In response to my commentary yesterday, Governor Schwarzenegger’s office sent over a list of what they felt were "inaccuracies" in my piece. Immediately below, in burgundy, are the critiques I received. Immediately below that, in green, are my comments on their input. I appreciate the Governor’s office taking the time to respond, and hope that you will take some time to review this dialogue…
INACCURATE: The Governor’s proposed budget compromise leaves the state with a reserve of $1.046 billion at the end of 2008-09 and $1.446 billion in 09-10. What’s more, the borrowing proposal legislative Republicans have floated would leave California with a deficit of more than $9 billion in both years.
"From my read on the plan, the Governor would balance the budget by issuing $3.3 billion from the Economic Recovery Bonds approved by voters in 2004…"
INACCURATE: The agreement for sale of $3.3 billion in ERBs is not included in the Governor’s compromise budget proposal. That agreement, in fact, took place earlier this year related to the 2007-08 budget.
INACCURATE: “Borrowing” suggests that the state would ultimately have to repay a loan. Securitizing future Lottery revenues would not require the state ever to pay back a single penny—there would be no further debt incurred.
JON FLEISCHMAN’S RESPONSE TO THE CRITIQUES FROM THE GOV’S OFFICE
The 2009-10 reserve is even more suspect because the 2009-10 budget relies on $6 billion from lottery funds to cover the projected General Fund shortfall. (See the discussion below on whether lottery funds are borrowing) If the lottery measure fails at the ballot, the Governor’s budget will be short in 09-10, as acknowledged by the Department of Finance (Page 2 of the August 2008-09 Update – “In the absence of these two components, the only alternatives to solving the state’s budget problems will be massive program cuts and/or major tax increases.”)
In addition, the Governor’s proposal continues to have a shortfall even after $6 billion in lottery funds and $4.8 billion in increased sales taxes. The Governor proposes to cover that gap by suspending the scheduled payment on his past borrowing instruments and suspends the scheduled transfer into the rainy day fund created under Proposition 58 ($1.509 billion as identified on Page 17 of the Department of Finance “August 2008-09 Update-Proposed Compromise”). Thus the Governor’s reserve is made up of either missed payments on his Economic Recovery Bonds or missed payments into the reserve.
Economic Recovery Bonds:
Response: It is true the Governor does not balance the 08-09 budget using the Economic Recovery bonds. The $3.3 billion in bonds were issued just a few short months ago to shore up the 2007-08 budget. These funds were “borrowed” by the Governor without legislative participation as allowed under existing law. This appears counter to his assertion that borrowing was a bad solution for the state.

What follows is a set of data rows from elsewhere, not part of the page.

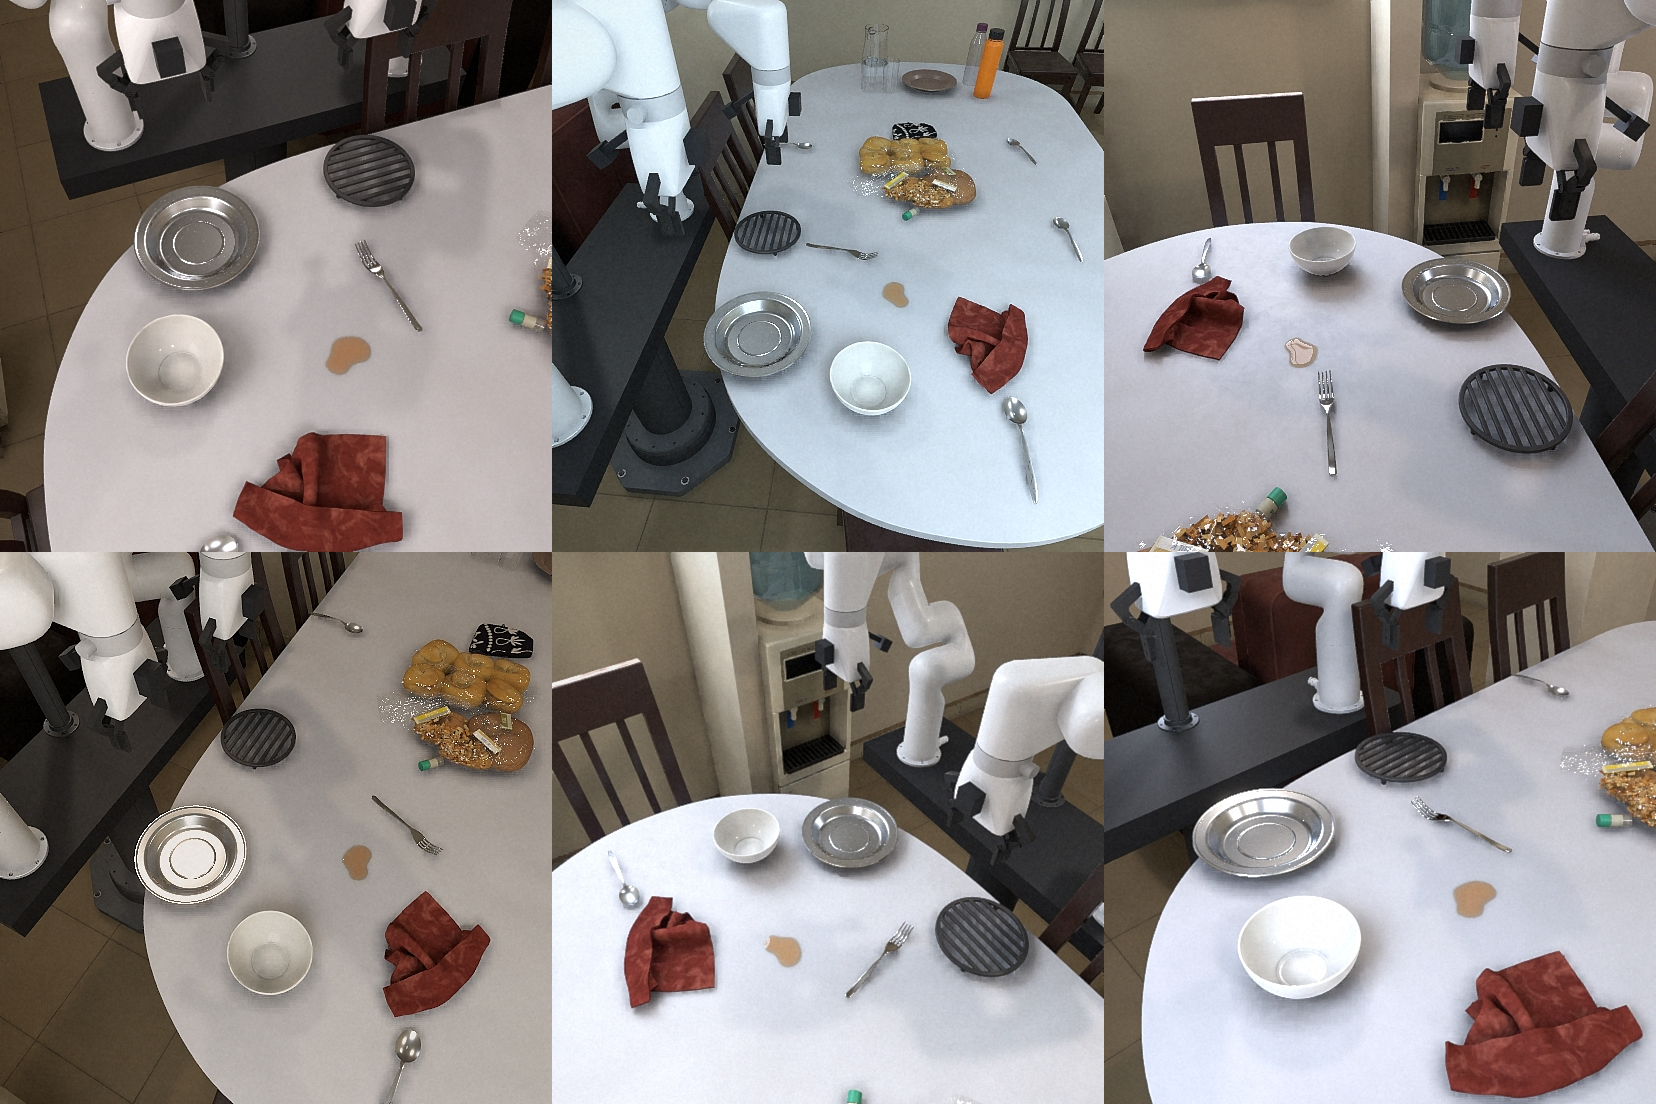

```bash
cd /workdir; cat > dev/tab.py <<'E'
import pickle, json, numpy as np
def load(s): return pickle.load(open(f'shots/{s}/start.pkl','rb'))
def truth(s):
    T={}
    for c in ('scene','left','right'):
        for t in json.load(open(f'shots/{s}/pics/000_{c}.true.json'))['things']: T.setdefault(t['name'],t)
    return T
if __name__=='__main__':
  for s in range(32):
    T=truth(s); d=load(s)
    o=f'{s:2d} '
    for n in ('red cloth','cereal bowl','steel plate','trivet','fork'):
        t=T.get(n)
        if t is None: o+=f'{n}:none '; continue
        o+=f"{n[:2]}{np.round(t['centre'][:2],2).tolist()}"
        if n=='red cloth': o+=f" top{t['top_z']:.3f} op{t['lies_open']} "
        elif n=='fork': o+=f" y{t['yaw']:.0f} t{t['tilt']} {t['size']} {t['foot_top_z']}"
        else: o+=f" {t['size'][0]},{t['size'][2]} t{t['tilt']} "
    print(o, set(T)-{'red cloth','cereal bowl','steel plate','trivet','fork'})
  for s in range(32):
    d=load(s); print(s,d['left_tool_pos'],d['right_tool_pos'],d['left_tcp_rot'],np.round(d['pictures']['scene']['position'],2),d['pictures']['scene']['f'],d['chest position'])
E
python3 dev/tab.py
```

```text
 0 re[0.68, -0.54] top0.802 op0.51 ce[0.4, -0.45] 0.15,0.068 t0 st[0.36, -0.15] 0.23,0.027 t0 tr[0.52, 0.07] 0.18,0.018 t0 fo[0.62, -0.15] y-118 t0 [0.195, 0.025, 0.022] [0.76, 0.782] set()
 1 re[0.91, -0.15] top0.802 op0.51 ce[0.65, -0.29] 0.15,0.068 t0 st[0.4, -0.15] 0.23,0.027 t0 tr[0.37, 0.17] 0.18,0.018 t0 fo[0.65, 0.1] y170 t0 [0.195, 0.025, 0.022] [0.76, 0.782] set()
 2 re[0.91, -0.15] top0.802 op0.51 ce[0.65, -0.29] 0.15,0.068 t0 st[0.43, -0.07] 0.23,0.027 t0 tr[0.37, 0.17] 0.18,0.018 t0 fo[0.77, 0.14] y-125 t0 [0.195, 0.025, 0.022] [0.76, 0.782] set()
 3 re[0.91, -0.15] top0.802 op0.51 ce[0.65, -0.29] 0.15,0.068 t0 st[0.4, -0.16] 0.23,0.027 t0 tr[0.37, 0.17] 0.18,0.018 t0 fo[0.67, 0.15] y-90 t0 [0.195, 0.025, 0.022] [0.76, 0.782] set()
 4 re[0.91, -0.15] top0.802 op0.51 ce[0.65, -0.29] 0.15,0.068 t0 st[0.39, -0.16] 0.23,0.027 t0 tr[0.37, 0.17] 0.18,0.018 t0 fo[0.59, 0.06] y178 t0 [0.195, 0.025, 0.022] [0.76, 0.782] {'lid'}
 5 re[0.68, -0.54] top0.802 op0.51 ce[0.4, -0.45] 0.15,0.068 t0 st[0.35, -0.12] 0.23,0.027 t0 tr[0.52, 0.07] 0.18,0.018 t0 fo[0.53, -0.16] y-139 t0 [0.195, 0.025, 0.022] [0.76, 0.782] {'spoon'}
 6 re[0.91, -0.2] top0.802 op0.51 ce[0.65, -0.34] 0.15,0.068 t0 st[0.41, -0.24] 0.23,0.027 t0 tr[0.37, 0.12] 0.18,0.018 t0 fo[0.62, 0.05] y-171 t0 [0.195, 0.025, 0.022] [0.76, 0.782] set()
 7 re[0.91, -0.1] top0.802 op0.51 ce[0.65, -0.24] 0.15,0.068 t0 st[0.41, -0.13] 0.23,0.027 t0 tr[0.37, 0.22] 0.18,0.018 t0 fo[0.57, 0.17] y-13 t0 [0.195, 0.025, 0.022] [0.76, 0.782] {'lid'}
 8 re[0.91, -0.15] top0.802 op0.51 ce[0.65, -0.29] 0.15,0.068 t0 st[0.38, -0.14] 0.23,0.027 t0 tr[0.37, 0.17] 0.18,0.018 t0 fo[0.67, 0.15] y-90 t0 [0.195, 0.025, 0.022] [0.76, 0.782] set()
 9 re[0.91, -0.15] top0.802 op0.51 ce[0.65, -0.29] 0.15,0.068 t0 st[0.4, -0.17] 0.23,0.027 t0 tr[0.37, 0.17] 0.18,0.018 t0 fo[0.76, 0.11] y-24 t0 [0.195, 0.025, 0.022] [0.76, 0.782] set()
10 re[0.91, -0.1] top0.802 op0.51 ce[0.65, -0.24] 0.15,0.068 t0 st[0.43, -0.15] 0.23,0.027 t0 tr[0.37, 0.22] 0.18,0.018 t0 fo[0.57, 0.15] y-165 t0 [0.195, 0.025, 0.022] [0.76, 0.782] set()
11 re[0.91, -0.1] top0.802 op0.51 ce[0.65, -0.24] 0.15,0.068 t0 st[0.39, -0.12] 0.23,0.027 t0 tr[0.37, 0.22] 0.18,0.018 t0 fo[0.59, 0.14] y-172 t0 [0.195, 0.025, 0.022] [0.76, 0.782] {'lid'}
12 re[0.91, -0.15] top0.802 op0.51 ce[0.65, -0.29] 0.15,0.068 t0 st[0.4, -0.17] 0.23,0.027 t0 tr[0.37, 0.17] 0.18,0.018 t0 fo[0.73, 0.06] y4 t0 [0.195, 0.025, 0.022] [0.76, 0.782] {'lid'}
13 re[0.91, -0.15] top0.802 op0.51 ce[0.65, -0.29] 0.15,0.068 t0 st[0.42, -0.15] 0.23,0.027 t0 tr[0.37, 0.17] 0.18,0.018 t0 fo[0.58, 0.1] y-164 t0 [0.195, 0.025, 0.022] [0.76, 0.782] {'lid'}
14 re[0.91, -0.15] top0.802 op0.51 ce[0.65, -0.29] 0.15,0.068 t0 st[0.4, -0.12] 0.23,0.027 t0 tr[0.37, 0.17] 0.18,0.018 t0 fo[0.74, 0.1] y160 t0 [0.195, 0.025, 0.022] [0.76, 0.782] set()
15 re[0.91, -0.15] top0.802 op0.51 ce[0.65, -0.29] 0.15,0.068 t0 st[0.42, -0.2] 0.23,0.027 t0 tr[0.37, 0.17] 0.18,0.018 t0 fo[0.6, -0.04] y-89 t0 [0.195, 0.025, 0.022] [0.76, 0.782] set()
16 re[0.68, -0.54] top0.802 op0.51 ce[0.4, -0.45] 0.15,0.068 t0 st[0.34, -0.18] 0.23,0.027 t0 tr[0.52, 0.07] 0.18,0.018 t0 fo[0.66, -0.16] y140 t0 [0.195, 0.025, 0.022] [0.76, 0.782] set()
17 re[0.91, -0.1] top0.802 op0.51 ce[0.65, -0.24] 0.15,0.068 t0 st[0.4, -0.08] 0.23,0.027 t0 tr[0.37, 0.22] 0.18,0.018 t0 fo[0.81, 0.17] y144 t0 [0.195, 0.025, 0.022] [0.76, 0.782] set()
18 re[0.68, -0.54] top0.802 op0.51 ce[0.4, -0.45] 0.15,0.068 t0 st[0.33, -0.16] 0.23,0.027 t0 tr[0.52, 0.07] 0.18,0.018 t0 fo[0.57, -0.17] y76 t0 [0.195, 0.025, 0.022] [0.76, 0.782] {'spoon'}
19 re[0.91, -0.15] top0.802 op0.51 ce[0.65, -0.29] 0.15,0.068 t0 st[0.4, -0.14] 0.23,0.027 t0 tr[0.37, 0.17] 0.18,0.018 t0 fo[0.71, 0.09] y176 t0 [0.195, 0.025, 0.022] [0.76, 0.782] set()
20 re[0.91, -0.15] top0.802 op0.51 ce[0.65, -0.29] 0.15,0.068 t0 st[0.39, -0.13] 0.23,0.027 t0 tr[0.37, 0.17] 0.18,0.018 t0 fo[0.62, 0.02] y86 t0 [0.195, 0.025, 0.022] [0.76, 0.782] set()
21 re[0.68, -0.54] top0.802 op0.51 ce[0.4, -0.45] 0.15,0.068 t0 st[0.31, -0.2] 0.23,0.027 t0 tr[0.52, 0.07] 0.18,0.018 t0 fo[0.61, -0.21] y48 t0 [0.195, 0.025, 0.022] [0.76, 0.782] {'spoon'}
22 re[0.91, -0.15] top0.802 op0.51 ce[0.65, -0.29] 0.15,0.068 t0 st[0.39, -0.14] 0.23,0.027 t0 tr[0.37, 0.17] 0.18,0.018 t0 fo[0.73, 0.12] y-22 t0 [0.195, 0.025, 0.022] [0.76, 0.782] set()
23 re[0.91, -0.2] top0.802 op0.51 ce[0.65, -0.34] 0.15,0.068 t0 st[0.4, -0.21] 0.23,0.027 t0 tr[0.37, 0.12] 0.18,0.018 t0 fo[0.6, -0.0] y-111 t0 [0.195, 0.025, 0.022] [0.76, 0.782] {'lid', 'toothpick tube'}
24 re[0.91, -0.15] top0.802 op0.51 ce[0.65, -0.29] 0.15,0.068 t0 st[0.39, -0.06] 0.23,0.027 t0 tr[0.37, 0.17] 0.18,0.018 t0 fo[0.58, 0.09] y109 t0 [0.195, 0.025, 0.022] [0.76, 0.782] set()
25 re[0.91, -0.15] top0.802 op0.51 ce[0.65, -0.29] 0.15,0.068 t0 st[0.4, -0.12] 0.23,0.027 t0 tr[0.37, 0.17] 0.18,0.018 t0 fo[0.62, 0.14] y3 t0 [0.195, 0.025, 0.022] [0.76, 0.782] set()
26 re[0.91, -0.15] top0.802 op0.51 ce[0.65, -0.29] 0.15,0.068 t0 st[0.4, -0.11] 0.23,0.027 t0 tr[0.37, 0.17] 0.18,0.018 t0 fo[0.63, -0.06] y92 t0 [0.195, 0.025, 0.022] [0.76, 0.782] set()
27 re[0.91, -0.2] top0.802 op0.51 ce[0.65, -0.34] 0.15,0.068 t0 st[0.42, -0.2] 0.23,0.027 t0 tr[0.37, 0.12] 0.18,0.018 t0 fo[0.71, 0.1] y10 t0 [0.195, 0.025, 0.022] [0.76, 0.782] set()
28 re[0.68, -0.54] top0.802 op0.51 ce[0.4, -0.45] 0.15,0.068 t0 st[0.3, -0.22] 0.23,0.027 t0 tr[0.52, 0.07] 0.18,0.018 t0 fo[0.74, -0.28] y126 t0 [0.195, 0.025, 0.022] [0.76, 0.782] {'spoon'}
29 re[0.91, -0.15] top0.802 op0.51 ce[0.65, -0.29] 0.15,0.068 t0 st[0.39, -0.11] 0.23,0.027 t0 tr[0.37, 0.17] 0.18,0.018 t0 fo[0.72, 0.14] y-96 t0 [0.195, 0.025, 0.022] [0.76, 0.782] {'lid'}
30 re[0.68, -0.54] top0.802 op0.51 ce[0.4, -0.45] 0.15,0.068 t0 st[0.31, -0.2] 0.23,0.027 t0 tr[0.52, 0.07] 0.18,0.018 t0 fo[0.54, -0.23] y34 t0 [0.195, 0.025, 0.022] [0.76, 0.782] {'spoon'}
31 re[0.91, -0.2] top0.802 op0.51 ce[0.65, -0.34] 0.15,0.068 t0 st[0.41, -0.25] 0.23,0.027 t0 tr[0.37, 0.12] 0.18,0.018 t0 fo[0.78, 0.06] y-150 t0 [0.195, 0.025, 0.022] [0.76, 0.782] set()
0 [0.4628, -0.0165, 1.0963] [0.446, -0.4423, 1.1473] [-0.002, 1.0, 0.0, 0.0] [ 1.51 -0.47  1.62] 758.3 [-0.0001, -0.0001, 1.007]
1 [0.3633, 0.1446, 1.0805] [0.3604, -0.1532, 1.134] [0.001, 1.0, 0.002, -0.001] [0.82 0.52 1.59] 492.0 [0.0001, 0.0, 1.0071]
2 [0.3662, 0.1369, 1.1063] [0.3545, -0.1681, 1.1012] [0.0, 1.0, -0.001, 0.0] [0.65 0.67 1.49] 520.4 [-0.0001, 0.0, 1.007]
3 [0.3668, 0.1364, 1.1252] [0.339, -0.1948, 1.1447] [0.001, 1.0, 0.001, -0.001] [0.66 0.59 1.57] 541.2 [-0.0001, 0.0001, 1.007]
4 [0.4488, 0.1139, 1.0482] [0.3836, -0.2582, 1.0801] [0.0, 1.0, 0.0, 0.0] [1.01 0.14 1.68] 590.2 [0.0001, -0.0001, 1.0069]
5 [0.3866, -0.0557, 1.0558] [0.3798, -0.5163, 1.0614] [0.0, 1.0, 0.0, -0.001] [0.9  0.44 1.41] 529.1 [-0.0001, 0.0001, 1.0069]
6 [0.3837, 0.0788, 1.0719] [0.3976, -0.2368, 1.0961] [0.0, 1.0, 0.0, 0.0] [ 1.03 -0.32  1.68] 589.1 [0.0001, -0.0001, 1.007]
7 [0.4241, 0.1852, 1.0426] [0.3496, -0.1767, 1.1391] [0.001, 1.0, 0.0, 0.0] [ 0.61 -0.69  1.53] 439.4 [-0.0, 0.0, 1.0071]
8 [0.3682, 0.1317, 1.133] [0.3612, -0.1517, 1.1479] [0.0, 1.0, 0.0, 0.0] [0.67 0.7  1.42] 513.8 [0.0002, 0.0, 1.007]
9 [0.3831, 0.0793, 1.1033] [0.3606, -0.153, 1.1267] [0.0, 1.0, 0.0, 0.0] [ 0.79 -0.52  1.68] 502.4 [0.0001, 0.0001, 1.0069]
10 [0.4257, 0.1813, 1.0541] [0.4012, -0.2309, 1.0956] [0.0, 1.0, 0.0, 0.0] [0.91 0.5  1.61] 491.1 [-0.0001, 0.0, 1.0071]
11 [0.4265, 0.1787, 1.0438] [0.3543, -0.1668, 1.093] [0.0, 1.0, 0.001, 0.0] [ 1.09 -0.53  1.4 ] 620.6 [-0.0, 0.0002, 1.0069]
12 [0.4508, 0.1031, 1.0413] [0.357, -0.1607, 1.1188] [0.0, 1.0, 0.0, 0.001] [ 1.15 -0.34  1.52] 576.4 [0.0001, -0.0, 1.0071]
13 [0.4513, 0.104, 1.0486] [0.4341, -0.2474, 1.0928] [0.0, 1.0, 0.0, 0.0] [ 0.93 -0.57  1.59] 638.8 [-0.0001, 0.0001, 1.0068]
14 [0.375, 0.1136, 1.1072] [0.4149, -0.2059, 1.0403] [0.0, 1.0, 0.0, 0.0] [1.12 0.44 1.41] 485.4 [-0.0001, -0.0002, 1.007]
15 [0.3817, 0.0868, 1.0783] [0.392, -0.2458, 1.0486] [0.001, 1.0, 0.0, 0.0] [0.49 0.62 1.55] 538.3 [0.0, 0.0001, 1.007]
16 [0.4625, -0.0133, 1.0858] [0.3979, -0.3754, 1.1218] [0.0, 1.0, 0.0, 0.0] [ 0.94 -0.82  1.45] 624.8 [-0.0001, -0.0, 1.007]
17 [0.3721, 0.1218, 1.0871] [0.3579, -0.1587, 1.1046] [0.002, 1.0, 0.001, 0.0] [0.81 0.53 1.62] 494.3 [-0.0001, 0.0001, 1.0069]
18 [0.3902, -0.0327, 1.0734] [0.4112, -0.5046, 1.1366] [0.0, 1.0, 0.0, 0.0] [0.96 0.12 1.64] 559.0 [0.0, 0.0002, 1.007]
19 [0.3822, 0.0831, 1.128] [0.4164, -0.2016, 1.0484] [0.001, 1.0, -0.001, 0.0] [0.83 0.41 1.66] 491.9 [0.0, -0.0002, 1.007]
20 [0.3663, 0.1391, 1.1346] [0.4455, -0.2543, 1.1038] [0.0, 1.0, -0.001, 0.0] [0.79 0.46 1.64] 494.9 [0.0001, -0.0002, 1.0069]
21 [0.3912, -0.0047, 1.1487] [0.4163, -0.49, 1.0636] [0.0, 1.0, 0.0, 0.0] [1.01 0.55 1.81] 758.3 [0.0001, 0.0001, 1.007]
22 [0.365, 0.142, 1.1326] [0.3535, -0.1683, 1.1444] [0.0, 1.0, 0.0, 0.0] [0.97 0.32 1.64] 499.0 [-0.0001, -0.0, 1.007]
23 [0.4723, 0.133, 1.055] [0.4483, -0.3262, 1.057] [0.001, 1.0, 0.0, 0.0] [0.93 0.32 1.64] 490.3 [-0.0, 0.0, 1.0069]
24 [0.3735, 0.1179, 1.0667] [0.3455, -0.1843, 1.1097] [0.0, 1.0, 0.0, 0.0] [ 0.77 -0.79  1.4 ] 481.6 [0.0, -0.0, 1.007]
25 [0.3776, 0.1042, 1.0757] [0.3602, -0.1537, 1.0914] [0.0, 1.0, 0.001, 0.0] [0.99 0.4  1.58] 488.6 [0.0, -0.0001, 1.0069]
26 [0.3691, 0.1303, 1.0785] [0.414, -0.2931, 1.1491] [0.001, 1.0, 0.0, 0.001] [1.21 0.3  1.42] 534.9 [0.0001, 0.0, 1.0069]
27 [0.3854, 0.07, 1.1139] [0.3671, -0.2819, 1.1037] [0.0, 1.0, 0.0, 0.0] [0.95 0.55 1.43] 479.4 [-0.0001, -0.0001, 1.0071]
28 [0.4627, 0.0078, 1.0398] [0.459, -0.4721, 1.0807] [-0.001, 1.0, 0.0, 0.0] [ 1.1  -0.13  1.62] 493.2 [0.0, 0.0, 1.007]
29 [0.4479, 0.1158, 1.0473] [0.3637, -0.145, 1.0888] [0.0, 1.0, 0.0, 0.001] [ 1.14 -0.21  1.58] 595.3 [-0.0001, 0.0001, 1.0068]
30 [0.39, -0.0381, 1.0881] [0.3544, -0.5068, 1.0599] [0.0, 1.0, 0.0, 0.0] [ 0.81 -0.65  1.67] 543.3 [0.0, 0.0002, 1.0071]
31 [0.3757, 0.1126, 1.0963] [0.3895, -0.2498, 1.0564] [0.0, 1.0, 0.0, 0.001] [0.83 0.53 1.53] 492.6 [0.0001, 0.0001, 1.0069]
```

Securitizing – A fancy word for borrowing:
Response: It is just inaccurate on its face to say the state would not be required repay lottery funds. The Governor’s securitization scheme proposes to sell a portion of future lottery profits to bond investors in exchange for a series of upfront payments. The repayment of these bonds would take 30 years. Lottery proceeds are state funds.
Budget reserve:
Response: Yes, I was mistaken when I state that not a single penny would be transferred into the reserve. It is true that the Governor proposes to suspend the schedule General Fund payment into the reserve to balance the budget. However, he is proposing to put the funds borrowed by securitization of the lottery into the reserve but then proposes to spend the entire $6 billion to balance his unbalanced budget. So in short, he funds the reserve with borrowed funds but then spends the reserve. So much for the rainy day fund providing spending restraint.
Governor’s Reform Would Have Resulted in Lower Spending:
Response:
But let’s look at how his budget reform works this year. His 09-10 budget projects a shortfall of over $7 billion so he borrows $6 billion from the lottery, fills the reserves and spends it. No restraint in spending here.
In conclusion, while we may have some back a forth over the issues above, the bottom line is that the only responsible way for state government to respond to massive increases in spending (40% in five years) is to respond in kind, with massive decreases in state spending. When economic times are tough, state government needs to be able to adapt, and shrink. By putting a tax increase on the table, the Governor is allowing Democrats a false hope that taxes may be increased in response to their overspending.